The RV is dank and trashed. The younger kids share joints. The older ones drink cheap beer, smoke Newports. My skater boyfriend is straight edge although not super militant. He drinks soda, likes sex. I’ve already stopped drinking and never smoked. Soon, I’ll give up meat for a steady diet of 7-layer burritos and frozen MorningStar Farms faux meat crumbles. Pretty soon, I’ll lose my virginity.

 

Soon, my skater boyfriend will tattoo “poison-free” onto his tanned forearm in Old English font, the Chinese symbol for “vegetarian” on the tender underside of his wrist. But at this moment, his naked arm is obscured by a glow-in-the-dark cast. He broke his wrist mid-heelflip or truck stand or while trying one of the other million unearthly tricks in those skate videos we watch repeatedly. He brags about pins in his wrist, complains about the odor.

 

My skater boyfriend buries his good hand in my baby blue corduroys and aimlessly plunges.
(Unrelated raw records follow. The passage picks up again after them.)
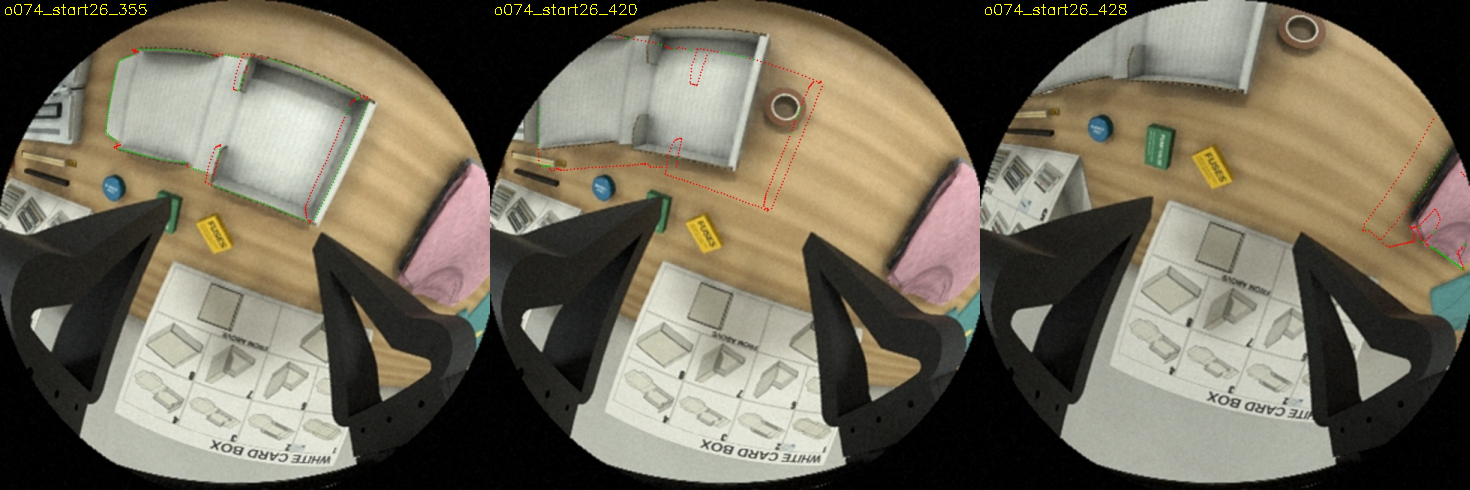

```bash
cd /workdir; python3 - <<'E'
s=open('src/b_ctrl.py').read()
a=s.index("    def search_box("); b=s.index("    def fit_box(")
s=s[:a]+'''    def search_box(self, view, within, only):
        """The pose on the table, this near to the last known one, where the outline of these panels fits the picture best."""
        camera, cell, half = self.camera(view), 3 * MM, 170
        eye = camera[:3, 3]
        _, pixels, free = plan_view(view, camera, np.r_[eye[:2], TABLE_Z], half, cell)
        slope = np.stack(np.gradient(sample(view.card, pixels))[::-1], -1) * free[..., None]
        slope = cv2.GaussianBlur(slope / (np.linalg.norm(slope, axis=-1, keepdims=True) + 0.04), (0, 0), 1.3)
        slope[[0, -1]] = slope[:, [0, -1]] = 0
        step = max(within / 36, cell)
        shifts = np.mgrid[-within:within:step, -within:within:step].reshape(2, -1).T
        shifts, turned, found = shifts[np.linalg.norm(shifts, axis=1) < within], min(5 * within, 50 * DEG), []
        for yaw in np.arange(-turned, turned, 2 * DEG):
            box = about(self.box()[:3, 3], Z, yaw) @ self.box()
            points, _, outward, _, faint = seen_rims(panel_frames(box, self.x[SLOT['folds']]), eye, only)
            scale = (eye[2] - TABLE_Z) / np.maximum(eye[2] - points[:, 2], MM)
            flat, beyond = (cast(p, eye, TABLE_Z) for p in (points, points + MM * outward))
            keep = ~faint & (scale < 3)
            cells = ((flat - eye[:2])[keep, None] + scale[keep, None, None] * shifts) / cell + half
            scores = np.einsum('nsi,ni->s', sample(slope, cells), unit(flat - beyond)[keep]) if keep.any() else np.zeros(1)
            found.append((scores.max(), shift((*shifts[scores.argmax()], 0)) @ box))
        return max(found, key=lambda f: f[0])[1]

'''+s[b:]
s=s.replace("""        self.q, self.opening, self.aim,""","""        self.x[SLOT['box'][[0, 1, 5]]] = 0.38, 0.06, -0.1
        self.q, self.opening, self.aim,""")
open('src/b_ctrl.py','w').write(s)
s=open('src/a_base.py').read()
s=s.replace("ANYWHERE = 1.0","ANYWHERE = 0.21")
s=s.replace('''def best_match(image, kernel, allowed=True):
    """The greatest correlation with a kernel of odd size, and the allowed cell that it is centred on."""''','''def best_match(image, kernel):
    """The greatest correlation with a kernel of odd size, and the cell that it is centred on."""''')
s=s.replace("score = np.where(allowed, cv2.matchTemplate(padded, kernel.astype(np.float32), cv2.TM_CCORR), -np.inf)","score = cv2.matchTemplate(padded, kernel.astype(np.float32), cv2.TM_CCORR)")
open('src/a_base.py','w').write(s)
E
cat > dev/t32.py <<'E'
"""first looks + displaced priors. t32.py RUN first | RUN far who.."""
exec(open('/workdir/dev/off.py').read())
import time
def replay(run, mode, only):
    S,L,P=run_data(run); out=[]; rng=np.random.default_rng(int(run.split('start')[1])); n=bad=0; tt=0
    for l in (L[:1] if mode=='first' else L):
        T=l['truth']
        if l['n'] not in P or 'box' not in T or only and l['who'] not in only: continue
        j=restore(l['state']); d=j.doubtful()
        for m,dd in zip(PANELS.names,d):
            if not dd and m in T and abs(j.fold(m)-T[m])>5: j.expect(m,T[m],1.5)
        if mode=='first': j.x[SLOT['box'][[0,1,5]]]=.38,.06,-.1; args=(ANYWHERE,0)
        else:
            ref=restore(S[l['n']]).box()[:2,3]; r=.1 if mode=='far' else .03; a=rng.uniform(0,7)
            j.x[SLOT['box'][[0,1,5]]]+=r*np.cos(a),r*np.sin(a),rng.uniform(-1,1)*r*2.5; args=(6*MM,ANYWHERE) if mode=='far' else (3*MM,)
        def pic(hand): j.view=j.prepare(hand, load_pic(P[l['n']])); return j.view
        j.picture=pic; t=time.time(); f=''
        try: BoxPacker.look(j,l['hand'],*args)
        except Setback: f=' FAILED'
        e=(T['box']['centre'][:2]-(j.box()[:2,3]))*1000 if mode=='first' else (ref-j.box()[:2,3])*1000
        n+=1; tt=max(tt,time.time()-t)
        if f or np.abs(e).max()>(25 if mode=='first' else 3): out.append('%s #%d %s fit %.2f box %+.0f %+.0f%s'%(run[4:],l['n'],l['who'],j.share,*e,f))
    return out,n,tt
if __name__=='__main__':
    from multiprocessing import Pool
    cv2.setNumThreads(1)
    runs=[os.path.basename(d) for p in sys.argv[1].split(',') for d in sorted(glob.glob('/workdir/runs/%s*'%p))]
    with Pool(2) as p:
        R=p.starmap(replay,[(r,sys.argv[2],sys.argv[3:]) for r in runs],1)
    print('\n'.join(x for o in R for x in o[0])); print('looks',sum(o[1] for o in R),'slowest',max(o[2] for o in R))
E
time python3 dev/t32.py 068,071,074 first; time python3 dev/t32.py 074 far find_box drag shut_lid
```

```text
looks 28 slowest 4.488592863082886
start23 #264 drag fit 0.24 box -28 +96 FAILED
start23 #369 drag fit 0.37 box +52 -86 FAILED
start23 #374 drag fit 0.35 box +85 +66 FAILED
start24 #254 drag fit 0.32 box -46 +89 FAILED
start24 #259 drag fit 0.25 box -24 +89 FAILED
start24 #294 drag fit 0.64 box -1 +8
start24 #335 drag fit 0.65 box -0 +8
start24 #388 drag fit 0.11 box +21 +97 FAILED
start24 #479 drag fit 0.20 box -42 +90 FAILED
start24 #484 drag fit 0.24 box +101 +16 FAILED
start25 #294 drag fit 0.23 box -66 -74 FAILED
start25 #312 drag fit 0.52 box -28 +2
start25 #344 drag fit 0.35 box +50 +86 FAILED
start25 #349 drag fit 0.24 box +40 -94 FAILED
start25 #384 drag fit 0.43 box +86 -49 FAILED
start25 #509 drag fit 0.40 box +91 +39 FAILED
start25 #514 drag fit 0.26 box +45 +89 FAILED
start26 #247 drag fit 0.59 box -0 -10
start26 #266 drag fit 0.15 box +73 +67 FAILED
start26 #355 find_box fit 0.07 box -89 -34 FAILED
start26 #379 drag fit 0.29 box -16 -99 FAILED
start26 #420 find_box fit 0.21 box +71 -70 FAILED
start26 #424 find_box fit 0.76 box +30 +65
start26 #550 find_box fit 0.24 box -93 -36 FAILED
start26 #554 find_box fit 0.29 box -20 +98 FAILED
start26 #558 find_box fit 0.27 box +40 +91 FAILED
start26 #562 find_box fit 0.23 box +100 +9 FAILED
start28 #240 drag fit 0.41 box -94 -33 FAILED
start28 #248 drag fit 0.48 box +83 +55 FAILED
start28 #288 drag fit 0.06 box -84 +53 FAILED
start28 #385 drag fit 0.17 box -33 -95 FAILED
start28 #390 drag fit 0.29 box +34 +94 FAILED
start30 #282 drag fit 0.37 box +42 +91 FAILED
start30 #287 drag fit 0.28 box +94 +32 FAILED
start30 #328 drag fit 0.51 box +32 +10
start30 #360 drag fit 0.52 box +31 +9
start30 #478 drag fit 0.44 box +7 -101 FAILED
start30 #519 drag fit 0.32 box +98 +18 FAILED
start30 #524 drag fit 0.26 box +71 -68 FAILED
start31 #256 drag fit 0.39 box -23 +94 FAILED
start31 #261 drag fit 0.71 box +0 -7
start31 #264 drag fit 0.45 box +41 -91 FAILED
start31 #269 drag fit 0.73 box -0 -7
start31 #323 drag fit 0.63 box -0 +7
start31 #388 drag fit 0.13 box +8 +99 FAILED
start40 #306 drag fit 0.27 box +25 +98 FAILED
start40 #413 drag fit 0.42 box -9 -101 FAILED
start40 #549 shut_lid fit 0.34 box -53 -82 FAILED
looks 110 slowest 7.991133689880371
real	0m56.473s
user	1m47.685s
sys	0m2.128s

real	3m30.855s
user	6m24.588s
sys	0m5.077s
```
He’s so damn pretty his ineptitude’s almost endearing. Sometimes I wish we went out on real dates, but we’ve only been going out a couple months. Plenty of time to get to the mall movie theater, the Applebee’s nearby. Besides, we hang out almost every day.

 

Weekdays after school, the skate crew descends upon drugstore parking lots, filling the asphalt with the oceanic roar of their wheels long past dark. Inevitably, the pigs arrive with their empty threats and trespassing warrants. We receive our slips with a smirk because we know we’ll be back. No one gets arrested here except for dope dealers and our dads when they drive home drunk from the Ale House.

 

Our favorite drugstore is the Eckerd’s where we use our five-finger discount on boxed hair dye, slathering our strands in their customer restroom, stuffing the pockets of our baggy khakis with Airheads, forking over loose change for those giant rainbow-whirled lollipops that remind us of childhood.

 

Us girls squat in front of the automatic doors, sucking on our fructose spirals, our scalps fizzing with transformation. The boys fly and flutter above the asphalt. Hardcore butterflies grinding against curbs, suspending themselves in the no-see-um breeze. Shirts lifted, feet tethered. They cheer on every attempt at a kickflip or fakie or whatever the hell. To them, it’s all love and physics and temporary freedom from this shithole town, this shithole life. But I remain an object at rest desperate for her unbalanced force.

 

When I’m not here, I’m a girl splayed across her bed writing bad poetry. Indolent with longing. When the devil compels me, I exercise in manic bursts to Nine Inch Nails’ Pretty Hate Machine. I wish the devil compelled me more often. And not just to exercise. I’m afraid I’m wasting the best years of my life. I’m afraid nothing will come along and let me transcend myself, whether through pleasure or pain or both—like all my favorite songs promise.

 

In the secluded back of the RV, I lie supine and sober except for the intermittent pulse of dopamine when my skater boyfriend stumbles upon my clit. My friend Winnie is sprawled out next to me, raving about The Cure’s “The Lovecats.” I’m kinda annoyed that Winnie’s only now discovering Staring at the Sea, essentially a greatest hits album. But whatever. I mutter feeble “uh huhs” while my skater boyfriend kisses my neck, his fingers still digging their way inside of me. A raw but mild ache. Like yanking out a dry tampon.

 

I find my skater boyfriend’s tongue again, lean into the dependable crook of his fiberglass arm. That asshole Eric rewinds side 2 so The Dead Kennedys can repeat their tired rebellion. Soon, these lame-ass parties will end, and our crew of scrubs and gutter punks and working-class weirdos will slowly disband. My boyfriend will drive us to the mall movie theater, to Applebee’s, to work at the supermarket that also employs his mom.

 

Soon, we’ll fall in love and swear it’s forever. So soon. But not just yet. Tonight, our wheels remain stationary. Tonight, it’s the tepid glow of his hand through the black and the yeasty, Frito’s smell of boys and our clothed bodies attempting new tricks, cheering each other on. Tonight, there’s time for my skater boyfriend to push himself against me and propel me somewhere outside of myself. Somewhere I can’t find. Somewhere better and new. There’s still so much time for us to do nothing. My dad won’t pick me up for hours.

Jillian Luft

Jillian Luft is a Florida native currently residing in Brooklyn. Her work has appeared in Hobart, Booth, X-R-A-Y, The Forge Literary Magazine, and other publications. You can find her on Twitter @JillianLuft and read more of her writing at jillianluft.com.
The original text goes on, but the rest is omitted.